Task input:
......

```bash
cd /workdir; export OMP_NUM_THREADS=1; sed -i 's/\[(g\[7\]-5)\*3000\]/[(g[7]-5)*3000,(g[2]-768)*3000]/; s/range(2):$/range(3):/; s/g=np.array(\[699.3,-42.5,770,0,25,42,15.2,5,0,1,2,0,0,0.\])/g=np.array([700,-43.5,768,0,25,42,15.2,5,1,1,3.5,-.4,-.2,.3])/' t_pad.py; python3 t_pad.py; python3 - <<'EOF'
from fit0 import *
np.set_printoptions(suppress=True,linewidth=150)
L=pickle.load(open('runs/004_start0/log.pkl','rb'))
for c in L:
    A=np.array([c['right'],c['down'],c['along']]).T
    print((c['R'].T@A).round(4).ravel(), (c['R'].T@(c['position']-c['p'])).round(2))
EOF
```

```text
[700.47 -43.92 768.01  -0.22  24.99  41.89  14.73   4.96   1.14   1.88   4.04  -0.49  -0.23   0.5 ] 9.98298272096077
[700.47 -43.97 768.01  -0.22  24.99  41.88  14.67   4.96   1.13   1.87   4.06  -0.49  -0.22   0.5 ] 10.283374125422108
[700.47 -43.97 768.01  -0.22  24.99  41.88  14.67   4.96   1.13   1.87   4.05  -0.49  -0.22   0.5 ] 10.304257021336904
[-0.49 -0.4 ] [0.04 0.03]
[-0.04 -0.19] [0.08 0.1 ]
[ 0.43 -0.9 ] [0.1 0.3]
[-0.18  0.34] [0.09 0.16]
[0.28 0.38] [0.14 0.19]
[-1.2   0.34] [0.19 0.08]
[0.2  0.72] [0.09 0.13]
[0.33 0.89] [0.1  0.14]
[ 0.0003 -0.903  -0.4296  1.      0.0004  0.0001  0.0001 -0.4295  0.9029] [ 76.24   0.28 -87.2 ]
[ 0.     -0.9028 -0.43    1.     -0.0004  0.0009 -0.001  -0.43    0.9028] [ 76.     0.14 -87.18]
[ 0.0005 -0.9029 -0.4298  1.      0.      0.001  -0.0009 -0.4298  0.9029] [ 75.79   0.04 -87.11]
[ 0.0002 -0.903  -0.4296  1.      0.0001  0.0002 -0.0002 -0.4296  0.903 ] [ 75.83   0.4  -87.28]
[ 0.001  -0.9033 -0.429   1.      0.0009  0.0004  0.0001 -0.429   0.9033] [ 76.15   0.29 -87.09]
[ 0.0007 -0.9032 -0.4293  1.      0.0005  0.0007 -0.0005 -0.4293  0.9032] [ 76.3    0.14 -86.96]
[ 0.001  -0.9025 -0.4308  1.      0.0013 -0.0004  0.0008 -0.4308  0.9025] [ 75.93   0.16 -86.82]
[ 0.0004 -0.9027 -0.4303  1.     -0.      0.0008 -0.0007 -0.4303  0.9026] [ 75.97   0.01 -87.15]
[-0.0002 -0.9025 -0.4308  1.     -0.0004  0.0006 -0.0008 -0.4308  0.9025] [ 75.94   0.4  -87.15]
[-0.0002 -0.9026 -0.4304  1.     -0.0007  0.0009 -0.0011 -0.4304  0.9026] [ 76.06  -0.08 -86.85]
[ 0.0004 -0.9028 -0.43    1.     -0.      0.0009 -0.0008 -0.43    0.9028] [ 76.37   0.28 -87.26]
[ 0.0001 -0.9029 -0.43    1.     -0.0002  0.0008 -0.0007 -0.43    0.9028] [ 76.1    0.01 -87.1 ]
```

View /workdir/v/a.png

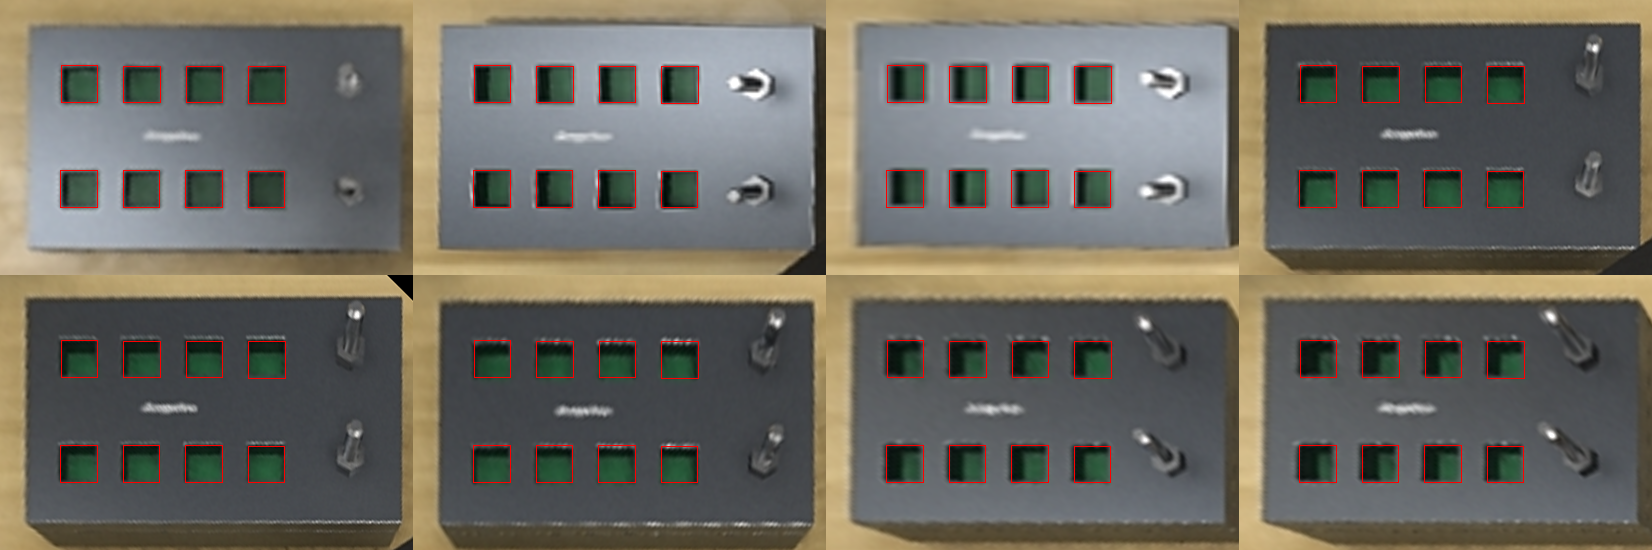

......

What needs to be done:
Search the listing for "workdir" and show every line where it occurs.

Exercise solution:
cd /workdir; export OMP_NUM_THREADS=1; sed -i 's/\[(g\[7\]-5)\*3000\]/[(g[7]-5)*3000,(g[2]-768)*3000]/; s/range(2):$/range(3):/; s/g=np.array(\[699.3,-42.5,770,0,25,42,15.2,5,0,1,2,0,0,0.\])/g=np.array([700,-43.5,768,0,25,42,15.2,5,1,1,3.5,-.4,-.2,.3])/' t_pad.py; python3 t_pad.py; python3 - <<'EOF'
View /workdir/v/a.png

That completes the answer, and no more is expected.